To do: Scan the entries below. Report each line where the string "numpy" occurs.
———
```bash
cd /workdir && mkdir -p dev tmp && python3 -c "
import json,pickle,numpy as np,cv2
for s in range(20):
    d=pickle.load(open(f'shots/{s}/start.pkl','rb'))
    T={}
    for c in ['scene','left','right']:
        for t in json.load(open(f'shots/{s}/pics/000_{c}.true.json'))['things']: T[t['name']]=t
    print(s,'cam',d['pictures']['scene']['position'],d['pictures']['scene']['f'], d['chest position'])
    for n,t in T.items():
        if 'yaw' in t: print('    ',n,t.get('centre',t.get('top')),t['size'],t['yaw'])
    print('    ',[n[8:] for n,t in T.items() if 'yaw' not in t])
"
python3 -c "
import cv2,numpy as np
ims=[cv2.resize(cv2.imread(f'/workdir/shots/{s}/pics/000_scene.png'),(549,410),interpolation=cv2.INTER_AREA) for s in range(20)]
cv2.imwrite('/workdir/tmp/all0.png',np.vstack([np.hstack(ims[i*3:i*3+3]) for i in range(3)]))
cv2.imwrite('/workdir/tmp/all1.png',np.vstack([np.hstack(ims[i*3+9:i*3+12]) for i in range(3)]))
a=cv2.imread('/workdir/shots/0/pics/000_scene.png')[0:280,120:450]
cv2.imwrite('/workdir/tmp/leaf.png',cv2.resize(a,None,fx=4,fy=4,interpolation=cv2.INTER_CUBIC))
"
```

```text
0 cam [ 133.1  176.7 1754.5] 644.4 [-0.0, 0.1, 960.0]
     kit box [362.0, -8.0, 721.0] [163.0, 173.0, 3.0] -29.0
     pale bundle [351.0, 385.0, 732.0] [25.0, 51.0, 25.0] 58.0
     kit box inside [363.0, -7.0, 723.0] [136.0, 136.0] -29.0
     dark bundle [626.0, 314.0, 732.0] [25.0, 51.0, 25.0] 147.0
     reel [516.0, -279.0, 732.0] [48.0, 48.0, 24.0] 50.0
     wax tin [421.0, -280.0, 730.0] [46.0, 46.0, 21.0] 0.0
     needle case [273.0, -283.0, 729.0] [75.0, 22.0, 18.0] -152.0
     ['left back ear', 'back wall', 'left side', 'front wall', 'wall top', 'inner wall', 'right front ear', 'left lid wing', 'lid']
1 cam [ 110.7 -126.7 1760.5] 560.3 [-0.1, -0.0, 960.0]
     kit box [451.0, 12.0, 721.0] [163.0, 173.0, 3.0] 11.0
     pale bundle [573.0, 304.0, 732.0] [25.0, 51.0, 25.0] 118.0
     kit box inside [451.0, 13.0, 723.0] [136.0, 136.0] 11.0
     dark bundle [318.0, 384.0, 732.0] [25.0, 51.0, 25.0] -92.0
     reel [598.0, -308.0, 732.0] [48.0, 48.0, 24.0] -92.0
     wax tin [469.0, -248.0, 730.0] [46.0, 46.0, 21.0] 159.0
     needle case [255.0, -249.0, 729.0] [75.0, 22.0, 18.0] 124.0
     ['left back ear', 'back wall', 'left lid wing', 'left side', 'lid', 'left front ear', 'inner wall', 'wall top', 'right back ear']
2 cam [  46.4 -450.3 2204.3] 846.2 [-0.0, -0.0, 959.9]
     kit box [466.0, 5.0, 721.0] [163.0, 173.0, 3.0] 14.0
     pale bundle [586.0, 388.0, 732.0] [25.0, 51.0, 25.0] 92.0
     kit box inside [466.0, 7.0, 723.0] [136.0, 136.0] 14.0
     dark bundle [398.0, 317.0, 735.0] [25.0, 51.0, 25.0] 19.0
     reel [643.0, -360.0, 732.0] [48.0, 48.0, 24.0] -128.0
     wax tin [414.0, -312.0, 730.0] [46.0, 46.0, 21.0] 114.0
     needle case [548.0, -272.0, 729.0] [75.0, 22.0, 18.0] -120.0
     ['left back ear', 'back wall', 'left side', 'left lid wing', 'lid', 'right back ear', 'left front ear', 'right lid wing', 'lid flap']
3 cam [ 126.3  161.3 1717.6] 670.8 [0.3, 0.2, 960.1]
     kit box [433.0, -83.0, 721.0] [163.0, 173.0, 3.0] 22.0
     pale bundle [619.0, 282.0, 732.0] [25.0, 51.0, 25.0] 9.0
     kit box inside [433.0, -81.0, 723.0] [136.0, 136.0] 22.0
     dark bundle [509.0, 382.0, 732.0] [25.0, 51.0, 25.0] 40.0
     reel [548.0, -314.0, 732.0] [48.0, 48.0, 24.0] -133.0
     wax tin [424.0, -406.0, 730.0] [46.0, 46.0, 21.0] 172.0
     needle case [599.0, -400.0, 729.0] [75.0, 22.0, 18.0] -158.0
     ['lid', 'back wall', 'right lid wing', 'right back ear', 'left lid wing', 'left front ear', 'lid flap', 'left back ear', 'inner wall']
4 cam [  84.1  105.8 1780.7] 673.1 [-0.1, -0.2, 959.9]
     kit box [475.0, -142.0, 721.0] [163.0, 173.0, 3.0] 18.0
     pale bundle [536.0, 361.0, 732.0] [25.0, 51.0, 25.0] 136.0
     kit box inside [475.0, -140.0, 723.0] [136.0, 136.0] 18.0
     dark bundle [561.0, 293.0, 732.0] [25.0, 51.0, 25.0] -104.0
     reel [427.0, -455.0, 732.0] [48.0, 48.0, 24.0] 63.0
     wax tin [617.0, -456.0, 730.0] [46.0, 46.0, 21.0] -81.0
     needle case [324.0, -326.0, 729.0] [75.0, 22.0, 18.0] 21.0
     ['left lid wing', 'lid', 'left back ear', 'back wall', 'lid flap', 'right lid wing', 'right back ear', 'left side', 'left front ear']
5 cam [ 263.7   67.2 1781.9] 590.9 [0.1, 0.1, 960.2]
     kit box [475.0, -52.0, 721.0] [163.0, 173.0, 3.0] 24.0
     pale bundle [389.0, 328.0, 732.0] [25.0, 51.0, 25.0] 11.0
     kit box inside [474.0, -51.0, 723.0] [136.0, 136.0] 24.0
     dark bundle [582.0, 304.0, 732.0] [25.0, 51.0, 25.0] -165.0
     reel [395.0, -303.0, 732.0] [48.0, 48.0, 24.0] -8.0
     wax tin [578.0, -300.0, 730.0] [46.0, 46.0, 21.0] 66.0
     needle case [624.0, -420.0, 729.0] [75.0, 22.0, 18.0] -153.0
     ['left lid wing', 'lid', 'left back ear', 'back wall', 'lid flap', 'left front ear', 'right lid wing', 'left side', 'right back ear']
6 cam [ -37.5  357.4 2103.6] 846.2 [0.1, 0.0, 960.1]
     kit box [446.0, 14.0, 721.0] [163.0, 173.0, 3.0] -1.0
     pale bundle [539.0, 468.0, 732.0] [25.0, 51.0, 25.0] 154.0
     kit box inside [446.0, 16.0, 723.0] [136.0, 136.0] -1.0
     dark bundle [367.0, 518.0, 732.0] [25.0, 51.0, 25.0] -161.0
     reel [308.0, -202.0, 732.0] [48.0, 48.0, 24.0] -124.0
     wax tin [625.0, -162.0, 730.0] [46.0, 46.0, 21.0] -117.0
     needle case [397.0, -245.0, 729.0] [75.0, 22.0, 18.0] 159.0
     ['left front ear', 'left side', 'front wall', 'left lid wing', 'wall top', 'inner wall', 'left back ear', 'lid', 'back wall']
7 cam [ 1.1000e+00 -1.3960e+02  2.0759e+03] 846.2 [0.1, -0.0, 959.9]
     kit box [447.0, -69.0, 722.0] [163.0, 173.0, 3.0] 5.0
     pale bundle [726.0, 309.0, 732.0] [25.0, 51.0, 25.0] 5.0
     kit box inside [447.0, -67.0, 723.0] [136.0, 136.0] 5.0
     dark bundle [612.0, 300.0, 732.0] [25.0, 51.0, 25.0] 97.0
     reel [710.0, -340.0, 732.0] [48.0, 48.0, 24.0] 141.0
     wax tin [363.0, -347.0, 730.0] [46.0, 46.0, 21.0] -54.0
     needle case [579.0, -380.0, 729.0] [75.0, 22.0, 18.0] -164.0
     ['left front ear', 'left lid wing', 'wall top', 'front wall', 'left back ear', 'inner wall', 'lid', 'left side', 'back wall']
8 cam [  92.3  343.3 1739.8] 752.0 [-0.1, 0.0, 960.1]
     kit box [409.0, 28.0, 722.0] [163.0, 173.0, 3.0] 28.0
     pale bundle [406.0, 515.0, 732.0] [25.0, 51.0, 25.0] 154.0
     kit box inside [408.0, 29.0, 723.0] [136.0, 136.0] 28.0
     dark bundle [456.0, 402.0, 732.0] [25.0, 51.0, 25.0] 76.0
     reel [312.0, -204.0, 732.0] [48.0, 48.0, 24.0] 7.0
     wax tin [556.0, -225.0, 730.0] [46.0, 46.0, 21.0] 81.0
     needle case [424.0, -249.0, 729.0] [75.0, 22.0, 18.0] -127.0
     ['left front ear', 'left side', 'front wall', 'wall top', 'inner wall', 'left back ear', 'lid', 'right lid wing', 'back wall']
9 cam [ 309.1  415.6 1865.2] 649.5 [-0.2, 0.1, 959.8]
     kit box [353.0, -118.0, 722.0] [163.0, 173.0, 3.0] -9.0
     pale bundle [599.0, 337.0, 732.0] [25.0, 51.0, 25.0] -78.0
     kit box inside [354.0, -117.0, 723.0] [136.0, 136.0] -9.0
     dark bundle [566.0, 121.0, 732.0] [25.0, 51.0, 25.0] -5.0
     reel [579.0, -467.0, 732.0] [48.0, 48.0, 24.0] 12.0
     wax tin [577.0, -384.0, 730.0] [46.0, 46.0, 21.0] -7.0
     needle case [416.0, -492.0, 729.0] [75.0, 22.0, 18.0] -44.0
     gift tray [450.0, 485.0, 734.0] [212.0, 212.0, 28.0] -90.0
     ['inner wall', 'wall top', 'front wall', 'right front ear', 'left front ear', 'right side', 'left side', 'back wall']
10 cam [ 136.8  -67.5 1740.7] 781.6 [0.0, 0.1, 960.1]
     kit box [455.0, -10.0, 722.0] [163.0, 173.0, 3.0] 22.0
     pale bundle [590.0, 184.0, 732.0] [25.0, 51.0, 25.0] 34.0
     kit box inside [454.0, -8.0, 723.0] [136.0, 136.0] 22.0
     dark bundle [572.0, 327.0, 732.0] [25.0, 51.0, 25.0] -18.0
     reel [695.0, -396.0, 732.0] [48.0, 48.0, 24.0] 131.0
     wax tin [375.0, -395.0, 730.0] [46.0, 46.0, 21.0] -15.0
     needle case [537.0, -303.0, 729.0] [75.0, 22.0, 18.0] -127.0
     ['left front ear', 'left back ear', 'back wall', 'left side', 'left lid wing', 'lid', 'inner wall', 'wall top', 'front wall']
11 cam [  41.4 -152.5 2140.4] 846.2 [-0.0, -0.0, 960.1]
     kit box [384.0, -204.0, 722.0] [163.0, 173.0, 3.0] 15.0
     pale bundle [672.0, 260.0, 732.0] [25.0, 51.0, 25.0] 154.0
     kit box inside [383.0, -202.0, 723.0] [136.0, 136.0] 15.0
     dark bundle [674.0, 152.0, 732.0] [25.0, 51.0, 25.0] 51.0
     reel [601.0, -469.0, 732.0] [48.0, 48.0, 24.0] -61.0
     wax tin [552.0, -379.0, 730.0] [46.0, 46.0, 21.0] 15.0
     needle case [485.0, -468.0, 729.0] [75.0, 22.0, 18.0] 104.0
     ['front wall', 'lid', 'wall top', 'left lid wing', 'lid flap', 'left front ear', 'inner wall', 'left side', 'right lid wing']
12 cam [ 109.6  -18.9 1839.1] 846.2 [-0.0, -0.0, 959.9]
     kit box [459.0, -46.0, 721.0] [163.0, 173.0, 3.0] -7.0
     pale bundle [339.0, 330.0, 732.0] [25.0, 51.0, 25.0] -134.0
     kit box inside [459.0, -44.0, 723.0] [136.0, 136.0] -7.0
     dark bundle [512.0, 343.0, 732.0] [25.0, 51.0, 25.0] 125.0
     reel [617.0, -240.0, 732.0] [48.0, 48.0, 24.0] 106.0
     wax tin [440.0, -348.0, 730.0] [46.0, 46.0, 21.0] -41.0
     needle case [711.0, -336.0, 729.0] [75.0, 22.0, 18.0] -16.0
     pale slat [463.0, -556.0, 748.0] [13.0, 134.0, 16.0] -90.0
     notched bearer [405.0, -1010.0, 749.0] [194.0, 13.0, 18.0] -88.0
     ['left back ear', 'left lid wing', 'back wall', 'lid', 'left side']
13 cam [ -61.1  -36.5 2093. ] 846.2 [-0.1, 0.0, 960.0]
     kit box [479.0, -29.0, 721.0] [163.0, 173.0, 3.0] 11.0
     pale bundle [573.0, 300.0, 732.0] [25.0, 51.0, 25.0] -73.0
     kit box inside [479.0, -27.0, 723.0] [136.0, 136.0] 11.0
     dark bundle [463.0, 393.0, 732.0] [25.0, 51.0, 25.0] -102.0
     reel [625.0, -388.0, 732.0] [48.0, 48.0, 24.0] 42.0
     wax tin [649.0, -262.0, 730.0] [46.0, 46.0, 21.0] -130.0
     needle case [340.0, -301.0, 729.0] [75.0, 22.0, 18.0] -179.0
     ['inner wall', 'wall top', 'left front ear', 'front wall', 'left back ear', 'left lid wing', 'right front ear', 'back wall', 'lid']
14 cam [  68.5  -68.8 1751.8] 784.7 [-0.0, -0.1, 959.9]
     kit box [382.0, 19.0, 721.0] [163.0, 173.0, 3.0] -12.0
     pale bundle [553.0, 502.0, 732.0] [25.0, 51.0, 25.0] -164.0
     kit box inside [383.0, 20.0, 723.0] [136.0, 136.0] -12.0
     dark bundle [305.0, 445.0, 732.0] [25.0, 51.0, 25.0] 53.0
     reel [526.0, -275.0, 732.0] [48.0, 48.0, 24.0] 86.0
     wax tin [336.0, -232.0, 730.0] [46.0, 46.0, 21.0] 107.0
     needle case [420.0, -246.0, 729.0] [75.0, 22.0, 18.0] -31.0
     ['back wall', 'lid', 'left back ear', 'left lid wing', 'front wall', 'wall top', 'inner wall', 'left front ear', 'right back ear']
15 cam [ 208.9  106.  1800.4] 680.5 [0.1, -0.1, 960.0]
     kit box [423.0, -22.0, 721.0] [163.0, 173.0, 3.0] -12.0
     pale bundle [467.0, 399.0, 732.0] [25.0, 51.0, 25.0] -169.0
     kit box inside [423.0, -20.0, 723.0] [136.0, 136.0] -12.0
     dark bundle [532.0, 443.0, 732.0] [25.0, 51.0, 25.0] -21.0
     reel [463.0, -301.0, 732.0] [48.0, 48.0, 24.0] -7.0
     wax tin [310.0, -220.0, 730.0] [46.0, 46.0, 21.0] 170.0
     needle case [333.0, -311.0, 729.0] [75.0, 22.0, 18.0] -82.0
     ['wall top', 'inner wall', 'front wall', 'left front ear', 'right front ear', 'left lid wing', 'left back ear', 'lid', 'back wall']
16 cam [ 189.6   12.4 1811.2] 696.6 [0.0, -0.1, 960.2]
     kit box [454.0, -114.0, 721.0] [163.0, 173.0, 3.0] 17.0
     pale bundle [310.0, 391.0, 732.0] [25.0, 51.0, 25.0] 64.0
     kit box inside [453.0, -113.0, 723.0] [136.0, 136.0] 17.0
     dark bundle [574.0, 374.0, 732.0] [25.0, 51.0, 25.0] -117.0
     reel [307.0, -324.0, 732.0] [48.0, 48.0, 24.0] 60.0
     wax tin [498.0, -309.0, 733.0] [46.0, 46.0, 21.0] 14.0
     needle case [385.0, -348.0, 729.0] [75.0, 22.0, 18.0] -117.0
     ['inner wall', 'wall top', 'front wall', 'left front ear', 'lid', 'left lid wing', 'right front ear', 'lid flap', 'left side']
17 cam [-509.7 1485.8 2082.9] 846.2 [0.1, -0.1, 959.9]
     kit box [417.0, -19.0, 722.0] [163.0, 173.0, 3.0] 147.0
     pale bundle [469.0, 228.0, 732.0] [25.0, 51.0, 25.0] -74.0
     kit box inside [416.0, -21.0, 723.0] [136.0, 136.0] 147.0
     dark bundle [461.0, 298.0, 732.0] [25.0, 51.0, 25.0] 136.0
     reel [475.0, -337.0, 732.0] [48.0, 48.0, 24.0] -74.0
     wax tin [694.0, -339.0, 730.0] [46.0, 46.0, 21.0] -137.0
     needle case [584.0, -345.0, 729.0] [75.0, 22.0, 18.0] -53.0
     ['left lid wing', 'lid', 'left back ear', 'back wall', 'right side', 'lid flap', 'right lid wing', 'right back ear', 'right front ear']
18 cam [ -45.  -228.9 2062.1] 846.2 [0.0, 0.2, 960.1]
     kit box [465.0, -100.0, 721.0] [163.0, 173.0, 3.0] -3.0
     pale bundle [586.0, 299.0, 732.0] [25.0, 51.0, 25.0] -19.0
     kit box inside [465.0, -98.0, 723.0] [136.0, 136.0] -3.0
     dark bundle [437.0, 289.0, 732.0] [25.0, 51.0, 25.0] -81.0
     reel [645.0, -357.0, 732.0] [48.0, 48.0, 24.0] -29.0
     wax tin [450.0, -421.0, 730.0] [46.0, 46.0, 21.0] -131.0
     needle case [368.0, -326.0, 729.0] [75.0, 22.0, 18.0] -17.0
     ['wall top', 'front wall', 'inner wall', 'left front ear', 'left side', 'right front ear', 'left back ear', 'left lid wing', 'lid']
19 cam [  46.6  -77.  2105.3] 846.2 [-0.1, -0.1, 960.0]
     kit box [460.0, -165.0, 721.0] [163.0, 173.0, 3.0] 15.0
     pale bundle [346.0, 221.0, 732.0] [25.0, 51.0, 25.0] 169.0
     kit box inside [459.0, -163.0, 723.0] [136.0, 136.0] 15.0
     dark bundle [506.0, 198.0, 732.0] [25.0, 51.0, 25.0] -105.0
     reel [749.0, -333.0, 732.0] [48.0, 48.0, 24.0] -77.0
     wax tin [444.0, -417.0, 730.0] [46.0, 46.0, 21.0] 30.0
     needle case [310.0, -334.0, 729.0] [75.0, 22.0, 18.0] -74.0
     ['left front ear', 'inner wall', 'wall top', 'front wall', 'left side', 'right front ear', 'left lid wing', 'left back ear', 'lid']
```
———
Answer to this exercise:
import json,pickle,numpy as np,cv2
import cv2,numpy as np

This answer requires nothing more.